By Terry Schrimscher, For The Tribune
SPRINGVILLE — The Springville City Council met for the first regular meeting of July on Wednesday morning, July 6. The meeting was moved to the weekday morning due to the July 4 holiday.
During the work session prior to the meeting, Rick Hopkins, Director of Parks and Recreation, gave an update on events planned in the city. In addition, he announced the creation of a charitable foundation to support the nature preserve at Big Canoe Creek.
“Doug Morrison began last Friday in our office, and he’s off to a fast start,” Hopkins said.
He announced the formation of a foundation called Big Canoe Creek Preserve Partners to support the work at the Big Canoe Creek Nature Preserve.

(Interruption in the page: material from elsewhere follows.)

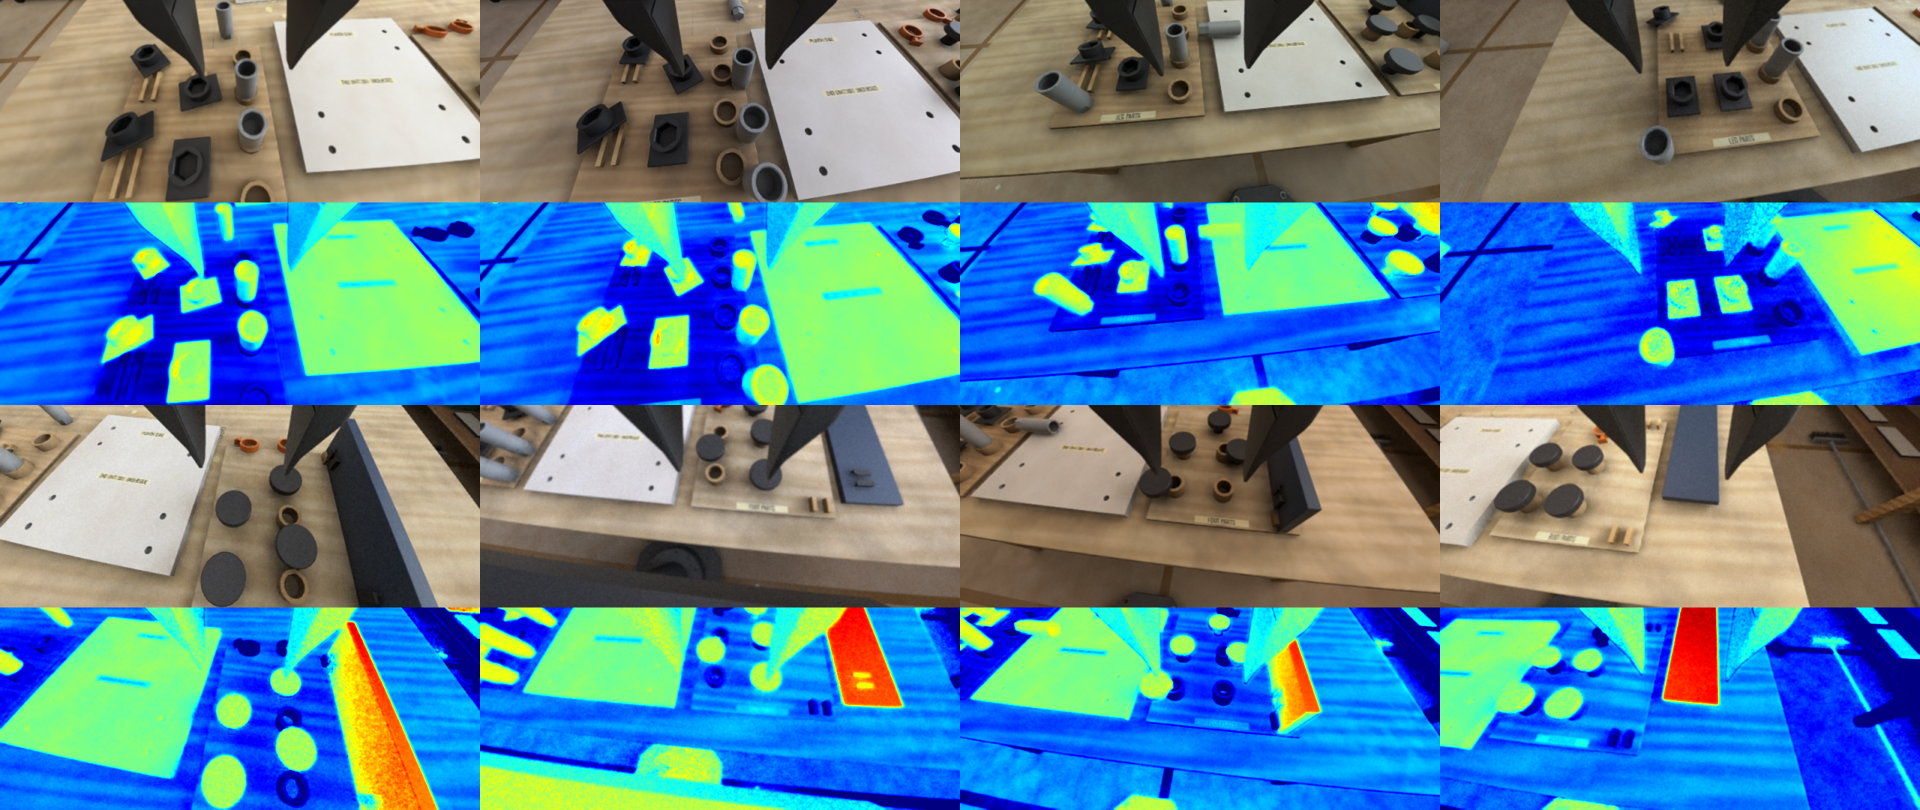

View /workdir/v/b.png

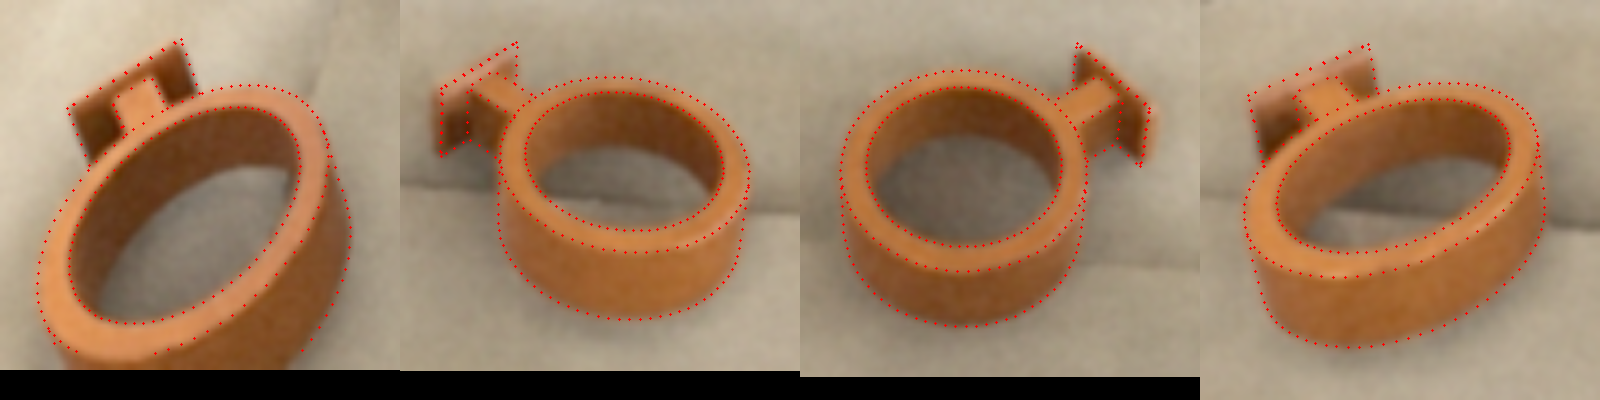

Hopkins said the foundation will be chaired by Morrison and will begin fundraising as soon as they clarify with City Attorney James Hill how to properly establish banking for the organization. He said someone has already donated funds to build a website for Big Canoe Creek Preserve Partners. No domain name has been announced.
“Some of the species that are in the nature preserve and Big Canoe Creek have been labeled as a federal endangered species just yesterday,” Hopkins said. “That is exciting. That’s big news for Big Canoe Creek.”
On July 5, the U.S. Fish and Wildlife Service announced in a press release that the Canoe Creek clubshell, found in Big Canoe Creek, has been listed as endangered under the Endangered Species Act. Big Canoe Creek is also one of the last remaining healthy habitats for the trispot darter, a small fish that migrates upstream like a salmon to spawn.
“Big Canoe Creek is already home to ten federally listed aquatic species, and a focal point for aquatic habitat restoration and conservation,” said Leopoldo Miranda-Castro, Service Regional Director, in the press release. “Endangered Species Act protections for the Canoe Creek clubshell will inspire diverse partnerships that will not only protect a freshwater mussel on the verge of extinction but a watershed that supports local communities and countless other wildlife.”
Hopkins said he hopes the designation will help the foundation raise funds for the nature preserve.
In his quarterly update, Springville Police Chief Wayne Walton said the department answered 1,474 calls to service last quarter and has already answered 3,253 calls since January. In addition, the department answered 7,322 total calls in 2021.
In the quarter ending in June, the department made 16 felony drug cases and 13 misdemeanor drug cases.
In other business, the Council approved the following:
- A resolution providing for electronic attendance for city meetings in case of illness.
- A resolution changing the name of Elaine Street for 911 location purposes.
- A resolution clarifying procurement practices for small, budgeted purchases and emergency purchases.
The Council also approved $15,848.50 for the purchase of fireproof cabinets for court records, pending the adherence to state bid laws, and approved the creation of an interim court clerk position.